Structure—Corrosion Inhibition Studies of Polyfunctional Metal Chelating Compounds Available to Purchase

Homologous series of polyfunctional metal chelates were synthesized. The compounds contained a sulfide group (-S-), a carboxylic group (-COOH), and varying numbers and arrangements of carbon atoms. The structure of the derivatives was varied and the effects on the corrosion inhibiting properties of compounds caused by changes in solubility, number of complexing groups and structural arrangement were examined. The corrosion inhibition provided by each compound to pure iron wire in 1 N HCl was measured.
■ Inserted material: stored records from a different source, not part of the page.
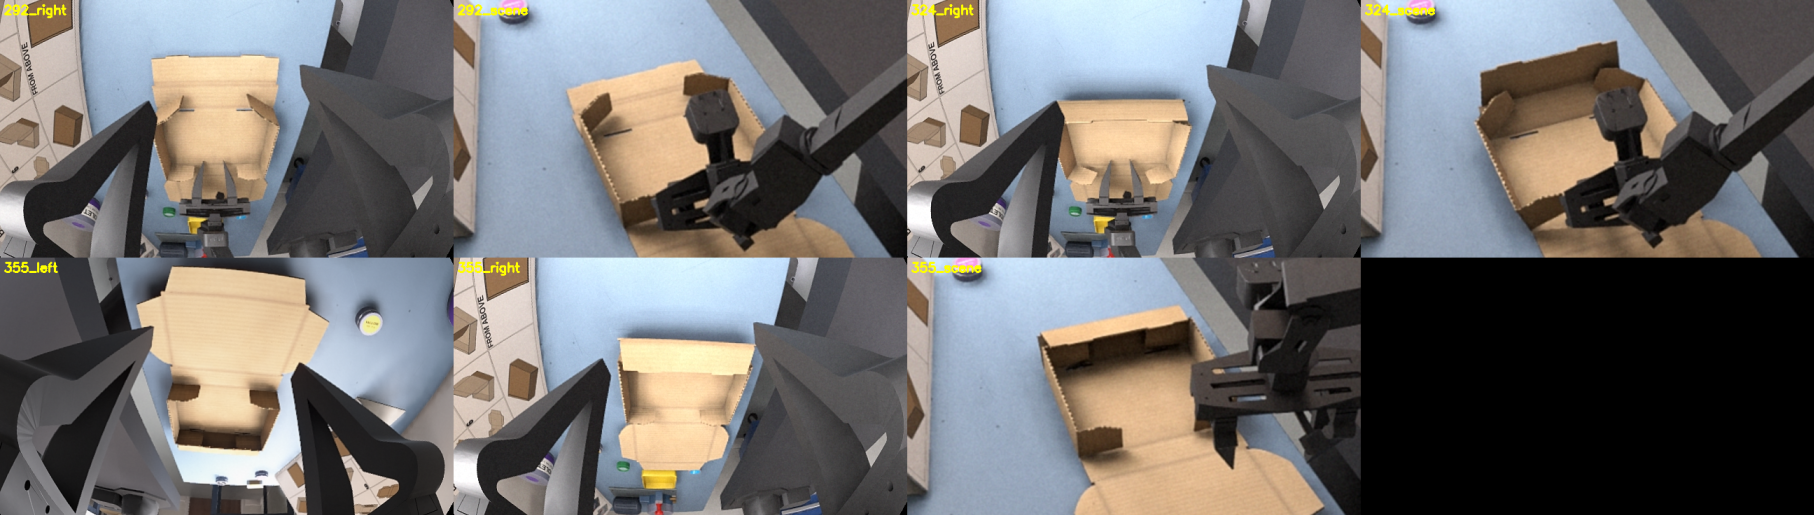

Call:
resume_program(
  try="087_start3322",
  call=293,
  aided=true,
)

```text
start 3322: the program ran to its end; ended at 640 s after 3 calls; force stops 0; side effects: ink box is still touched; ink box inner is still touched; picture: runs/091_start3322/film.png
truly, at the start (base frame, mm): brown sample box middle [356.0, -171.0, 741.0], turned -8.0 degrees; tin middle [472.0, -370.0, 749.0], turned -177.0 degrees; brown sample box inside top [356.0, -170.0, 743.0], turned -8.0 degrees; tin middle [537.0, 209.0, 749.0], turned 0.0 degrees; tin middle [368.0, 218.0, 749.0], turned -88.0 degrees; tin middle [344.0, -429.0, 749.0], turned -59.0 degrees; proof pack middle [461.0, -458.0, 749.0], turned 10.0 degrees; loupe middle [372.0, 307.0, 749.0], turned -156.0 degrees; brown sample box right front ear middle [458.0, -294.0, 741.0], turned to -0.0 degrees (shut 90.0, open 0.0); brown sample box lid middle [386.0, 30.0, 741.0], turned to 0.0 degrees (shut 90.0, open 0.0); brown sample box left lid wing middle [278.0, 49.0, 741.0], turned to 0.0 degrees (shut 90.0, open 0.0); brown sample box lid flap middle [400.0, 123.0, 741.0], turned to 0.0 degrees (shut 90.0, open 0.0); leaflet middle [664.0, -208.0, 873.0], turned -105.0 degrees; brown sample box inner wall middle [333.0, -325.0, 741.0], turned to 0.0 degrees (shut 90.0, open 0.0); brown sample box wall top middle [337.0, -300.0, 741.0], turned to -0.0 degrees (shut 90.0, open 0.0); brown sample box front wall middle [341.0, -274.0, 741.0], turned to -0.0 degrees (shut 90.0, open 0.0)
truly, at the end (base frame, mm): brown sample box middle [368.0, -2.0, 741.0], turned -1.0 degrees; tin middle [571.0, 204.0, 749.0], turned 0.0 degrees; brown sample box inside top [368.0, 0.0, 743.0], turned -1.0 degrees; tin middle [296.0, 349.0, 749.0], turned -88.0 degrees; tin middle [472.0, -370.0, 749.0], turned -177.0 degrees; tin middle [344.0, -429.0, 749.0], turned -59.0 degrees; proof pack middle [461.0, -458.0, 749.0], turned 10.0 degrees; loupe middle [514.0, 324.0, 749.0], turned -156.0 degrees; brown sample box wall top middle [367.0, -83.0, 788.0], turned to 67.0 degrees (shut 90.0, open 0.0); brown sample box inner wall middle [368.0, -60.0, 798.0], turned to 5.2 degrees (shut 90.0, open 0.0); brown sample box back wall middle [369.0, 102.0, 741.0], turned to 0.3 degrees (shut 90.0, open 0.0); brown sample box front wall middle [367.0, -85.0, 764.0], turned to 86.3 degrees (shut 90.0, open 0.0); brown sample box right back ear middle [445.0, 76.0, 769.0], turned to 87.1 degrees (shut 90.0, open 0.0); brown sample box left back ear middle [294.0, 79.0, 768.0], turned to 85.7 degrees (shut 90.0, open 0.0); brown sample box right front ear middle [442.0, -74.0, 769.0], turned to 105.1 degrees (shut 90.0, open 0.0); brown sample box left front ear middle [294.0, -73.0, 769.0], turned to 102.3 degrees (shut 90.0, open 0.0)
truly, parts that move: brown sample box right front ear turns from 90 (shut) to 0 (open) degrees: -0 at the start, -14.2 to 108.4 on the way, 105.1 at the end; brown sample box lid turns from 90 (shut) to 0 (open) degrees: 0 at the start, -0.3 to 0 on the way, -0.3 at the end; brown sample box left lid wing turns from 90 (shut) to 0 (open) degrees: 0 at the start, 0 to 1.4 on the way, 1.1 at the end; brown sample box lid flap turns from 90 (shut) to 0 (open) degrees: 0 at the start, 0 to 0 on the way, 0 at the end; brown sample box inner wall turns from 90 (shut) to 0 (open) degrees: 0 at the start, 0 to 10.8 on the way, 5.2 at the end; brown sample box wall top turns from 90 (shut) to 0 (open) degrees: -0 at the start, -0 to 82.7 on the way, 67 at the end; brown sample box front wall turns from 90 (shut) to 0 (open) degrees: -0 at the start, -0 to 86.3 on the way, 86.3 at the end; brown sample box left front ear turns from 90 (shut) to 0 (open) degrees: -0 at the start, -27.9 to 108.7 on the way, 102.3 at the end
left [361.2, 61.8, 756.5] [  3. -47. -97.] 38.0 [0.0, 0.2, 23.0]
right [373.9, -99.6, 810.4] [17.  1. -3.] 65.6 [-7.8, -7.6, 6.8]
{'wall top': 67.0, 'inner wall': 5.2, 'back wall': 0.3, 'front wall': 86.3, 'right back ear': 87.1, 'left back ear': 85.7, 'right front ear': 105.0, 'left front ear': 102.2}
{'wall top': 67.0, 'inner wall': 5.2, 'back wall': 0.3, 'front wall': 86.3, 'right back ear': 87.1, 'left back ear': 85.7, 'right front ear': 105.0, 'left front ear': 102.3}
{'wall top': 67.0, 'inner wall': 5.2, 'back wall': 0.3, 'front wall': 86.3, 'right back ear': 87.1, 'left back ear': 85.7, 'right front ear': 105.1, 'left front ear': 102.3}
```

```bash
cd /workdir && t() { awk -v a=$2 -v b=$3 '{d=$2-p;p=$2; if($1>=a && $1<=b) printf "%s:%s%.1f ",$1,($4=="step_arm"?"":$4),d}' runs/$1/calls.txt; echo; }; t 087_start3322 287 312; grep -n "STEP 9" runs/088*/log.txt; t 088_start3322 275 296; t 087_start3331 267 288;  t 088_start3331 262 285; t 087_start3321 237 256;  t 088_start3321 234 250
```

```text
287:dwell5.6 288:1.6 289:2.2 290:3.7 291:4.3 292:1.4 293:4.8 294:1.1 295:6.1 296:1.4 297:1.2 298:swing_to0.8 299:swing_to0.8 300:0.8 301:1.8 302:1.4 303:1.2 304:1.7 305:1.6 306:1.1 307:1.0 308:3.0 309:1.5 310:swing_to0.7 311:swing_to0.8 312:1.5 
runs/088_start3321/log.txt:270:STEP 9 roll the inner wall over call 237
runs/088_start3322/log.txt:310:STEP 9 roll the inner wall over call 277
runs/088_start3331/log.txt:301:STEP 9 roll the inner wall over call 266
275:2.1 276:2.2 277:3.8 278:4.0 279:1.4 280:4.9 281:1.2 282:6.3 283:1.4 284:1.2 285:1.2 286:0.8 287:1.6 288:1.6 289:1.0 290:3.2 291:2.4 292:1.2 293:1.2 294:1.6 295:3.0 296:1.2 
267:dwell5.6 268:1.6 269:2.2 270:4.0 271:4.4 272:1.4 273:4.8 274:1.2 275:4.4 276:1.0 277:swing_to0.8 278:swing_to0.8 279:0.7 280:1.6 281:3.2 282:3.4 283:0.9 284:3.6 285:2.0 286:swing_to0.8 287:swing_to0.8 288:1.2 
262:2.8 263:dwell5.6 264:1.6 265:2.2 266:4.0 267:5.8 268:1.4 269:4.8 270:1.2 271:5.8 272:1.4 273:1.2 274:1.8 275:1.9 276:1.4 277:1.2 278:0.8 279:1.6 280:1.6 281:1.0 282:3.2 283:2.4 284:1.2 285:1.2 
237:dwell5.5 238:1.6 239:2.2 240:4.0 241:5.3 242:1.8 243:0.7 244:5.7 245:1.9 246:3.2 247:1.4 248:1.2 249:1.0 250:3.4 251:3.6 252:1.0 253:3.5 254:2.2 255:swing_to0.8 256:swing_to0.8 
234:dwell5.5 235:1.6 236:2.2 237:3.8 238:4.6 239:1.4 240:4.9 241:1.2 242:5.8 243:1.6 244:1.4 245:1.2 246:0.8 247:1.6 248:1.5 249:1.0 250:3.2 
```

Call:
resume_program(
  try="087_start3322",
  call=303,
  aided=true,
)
The corrosion inhibitory properties are reported. The ¹  H nuclear magnetic resonance and the¹³  C nuclear magnetic resonance (NMR) of the thioglycolic acid derivatives were measured. Pulsed NMR and Fourier transform techniques were used to measure ¹³  C NMR. The chemical shift (δ in ppm from TMS) for both the α carbon and the protons on that carbon were found to correlate with the corrosion inhibition of iron in 1N HCl by a theoretically derived relationship proposed by Donahue and Nobe. Predicted inhibition was very close to experimental results for alkyl derivatives, but phenyl-substituted derivatives appeared to inhibit by a different process. Corrosion inhibition may be predicted for alkyl thioglycolic acid derivatives by a single NMR measurement.